I've noticed in the last ten years or so that the frequency of a side character who steals the show is becoming a pretty common thing.  The Crazies belongs to one particular character, and that would be Russell Clank.  Russell is David's right-hand man and deputy, much more trigger-happy than his boss, and you get the impression that Joe Anderson really loved playing this role.  Enthusiasm like that is infectious in movies, especially ones that take themselves as seriously as this one does.  Unfortunately, the other main side character is played by Danielle Panabaker.  I've seen her in a few movies, and she's always just kind of makes me go "yeah, this person sure does exist."  Not an especially good actress, not especially charismatic, not especially attractive, just average at everything.  Fortunately, she's also the first big character to die.  Spoiler alert.

Of course, at some point we have to put everything together as to what is causing everyone in town to become so violent and look like extras from a very different type of George Romero film.  The answer is that a downed military airplane deposited its "Trixie" virus biological weapon into the town's water supply...and, well, there's your answer.  As the movie goes on, the action gets decidedly bleaker, with a chess match going on between not only our main group of characters and the mad humans but also our main group of characters and a trained government hit squad.  'Cus it's not a movie like this without some scummy military operatives.  Fortunately, we care enough about Olyphant, Anderson and even Radha Mitchell by this point that it actually has some emotional weight, to the point that when the expectedly depressing ending arrives, it managed to not piss me off too much.  A little, but not too much.  It was at least 37% cooler than The Tommyknockers.
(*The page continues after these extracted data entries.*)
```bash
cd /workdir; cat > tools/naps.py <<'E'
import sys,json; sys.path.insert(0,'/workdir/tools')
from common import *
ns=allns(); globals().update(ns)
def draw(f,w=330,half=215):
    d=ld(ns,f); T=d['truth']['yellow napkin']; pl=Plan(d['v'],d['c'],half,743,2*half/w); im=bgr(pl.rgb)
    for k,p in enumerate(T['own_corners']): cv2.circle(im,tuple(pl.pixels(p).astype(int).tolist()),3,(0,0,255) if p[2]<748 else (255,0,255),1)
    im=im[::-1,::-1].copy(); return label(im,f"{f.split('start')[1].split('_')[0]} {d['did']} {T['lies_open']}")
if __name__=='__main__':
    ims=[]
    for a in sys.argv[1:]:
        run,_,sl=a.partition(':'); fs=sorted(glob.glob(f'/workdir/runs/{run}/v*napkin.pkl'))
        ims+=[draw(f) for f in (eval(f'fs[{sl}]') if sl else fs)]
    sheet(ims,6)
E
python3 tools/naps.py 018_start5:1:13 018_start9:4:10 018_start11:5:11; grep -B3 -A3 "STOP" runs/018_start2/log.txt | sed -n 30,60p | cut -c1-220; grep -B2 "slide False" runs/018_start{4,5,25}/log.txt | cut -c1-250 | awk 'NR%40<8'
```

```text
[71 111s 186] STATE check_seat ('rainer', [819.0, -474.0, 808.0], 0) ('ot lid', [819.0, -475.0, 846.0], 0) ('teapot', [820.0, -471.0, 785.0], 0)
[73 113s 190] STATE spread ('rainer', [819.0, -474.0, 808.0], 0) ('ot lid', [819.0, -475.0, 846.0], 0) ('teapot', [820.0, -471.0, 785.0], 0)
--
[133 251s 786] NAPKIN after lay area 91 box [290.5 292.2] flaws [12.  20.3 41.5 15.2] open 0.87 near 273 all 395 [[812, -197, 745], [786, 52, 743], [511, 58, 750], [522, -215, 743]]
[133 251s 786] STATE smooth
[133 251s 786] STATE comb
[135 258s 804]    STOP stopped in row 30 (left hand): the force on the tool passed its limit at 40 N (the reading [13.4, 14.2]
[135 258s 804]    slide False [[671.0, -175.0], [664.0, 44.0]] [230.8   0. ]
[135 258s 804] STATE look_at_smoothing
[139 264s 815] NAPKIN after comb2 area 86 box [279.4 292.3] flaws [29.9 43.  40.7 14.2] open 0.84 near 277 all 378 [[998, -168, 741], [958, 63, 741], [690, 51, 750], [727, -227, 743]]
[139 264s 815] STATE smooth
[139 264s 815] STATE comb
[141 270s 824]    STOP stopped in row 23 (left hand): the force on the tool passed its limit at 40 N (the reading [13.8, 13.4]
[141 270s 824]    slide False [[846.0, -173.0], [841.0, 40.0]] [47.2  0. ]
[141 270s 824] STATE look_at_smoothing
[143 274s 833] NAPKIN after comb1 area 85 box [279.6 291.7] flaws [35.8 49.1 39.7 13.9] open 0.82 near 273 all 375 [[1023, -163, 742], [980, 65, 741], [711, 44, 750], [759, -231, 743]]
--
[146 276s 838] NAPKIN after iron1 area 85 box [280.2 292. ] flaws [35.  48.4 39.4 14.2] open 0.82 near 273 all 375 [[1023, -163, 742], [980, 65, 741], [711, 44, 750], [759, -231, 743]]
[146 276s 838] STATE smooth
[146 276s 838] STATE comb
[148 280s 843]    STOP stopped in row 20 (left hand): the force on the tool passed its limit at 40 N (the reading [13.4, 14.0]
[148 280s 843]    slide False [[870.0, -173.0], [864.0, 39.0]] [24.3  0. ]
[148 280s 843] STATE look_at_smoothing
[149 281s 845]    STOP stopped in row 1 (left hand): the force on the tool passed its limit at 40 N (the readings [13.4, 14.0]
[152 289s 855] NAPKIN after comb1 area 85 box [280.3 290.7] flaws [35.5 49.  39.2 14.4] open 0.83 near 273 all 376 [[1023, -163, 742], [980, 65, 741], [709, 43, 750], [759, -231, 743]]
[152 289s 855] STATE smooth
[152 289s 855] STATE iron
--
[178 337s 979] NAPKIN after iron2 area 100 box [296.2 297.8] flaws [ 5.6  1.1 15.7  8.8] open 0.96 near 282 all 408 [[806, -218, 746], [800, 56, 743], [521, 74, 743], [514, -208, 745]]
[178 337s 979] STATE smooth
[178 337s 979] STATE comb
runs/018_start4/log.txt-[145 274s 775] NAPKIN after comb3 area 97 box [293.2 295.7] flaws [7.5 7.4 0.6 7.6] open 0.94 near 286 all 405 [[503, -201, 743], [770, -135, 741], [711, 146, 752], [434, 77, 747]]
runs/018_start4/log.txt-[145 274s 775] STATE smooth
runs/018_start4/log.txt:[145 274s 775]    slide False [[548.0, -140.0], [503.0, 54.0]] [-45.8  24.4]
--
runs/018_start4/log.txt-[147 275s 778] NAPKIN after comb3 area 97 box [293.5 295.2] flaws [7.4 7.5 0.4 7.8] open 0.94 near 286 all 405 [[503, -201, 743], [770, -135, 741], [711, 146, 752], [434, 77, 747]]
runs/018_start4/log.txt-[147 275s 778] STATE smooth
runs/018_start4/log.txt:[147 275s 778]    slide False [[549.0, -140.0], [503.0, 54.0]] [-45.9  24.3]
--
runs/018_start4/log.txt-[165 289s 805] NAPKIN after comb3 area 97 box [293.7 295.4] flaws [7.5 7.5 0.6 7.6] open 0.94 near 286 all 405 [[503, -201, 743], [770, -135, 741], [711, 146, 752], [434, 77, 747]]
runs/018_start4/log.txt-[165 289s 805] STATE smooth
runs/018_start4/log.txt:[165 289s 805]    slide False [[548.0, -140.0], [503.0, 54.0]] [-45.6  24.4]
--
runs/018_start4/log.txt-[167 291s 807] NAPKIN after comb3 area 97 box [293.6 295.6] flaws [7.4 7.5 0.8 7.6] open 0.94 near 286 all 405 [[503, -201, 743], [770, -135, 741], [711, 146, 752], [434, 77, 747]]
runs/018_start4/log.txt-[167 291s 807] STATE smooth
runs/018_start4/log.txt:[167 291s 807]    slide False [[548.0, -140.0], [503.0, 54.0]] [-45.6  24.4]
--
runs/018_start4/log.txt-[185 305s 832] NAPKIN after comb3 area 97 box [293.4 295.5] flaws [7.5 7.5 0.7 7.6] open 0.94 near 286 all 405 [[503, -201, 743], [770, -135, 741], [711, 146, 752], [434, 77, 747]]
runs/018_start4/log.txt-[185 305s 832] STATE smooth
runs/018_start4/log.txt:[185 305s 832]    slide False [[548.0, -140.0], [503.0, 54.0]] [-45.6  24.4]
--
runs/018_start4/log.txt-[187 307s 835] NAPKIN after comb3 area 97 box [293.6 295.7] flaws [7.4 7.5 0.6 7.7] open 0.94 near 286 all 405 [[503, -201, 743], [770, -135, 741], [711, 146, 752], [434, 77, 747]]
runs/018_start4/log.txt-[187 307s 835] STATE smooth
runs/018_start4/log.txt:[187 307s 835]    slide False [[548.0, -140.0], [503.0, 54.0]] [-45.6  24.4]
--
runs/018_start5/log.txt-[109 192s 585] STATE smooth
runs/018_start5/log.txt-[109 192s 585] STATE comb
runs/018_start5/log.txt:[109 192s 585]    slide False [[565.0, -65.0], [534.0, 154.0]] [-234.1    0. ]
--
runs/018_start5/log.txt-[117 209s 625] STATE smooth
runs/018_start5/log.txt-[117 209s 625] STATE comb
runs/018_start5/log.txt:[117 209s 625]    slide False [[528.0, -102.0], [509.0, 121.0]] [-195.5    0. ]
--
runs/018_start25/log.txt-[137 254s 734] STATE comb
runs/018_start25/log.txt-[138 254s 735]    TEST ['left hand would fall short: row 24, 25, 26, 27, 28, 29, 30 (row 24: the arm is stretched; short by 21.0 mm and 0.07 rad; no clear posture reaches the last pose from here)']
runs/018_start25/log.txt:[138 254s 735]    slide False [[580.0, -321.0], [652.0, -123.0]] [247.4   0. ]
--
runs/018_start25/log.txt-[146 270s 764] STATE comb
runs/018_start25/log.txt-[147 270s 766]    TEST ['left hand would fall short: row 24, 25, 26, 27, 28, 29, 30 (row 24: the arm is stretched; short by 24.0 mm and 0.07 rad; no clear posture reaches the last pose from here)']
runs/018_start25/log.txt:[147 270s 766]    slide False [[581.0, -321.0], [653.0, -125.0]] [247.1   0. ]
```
As previously mentioned, I've never seen the original film that this one is based on.  But one thing that I CAN gleam for comparison's sake is how this movie feels compared to all of the other remakes that were popping up around this time.  In that regard, The Crazies really shines.  The reason?  Very unlike the Platinum Dunes movies, you can tell that everyone involved in this movie from director Breck Eisner to the screenwriters to the actors took this movie deadly serious.  Sitting in the theater that night, I remember this feeling extremely refreshing after sitting through all of the stuff that Michael Bay and his cronies had unleashed upon the world in recent years.  The powers-that-be here were trying their damndest to make a badass film, and it shows.

That doesn't exactly translate into scares.  I didn't find The Crazies to be an especially scary movie.  It's got some cool setups and payoffs to its admittedly kind of weary alternate take on a zombie movie premise, but scary?  Not at all.  Having said that, it DOES stick with you after the ending credits roll and make you think about what just happened, just like the O.G. 1978 [i]Dawn of the Dead[/i] did all those years ago.  Call it the Lick Ness Monster Romero Love-Hate Symplex, which I just realized kind of sounds like a sexually-transmitted disease.

Rating time.  *** out of ****.  For the record, that's the highest-rating so far in the New Year's RemakeUAry, mostly because this one actually tries to be a film and not just a cash grab!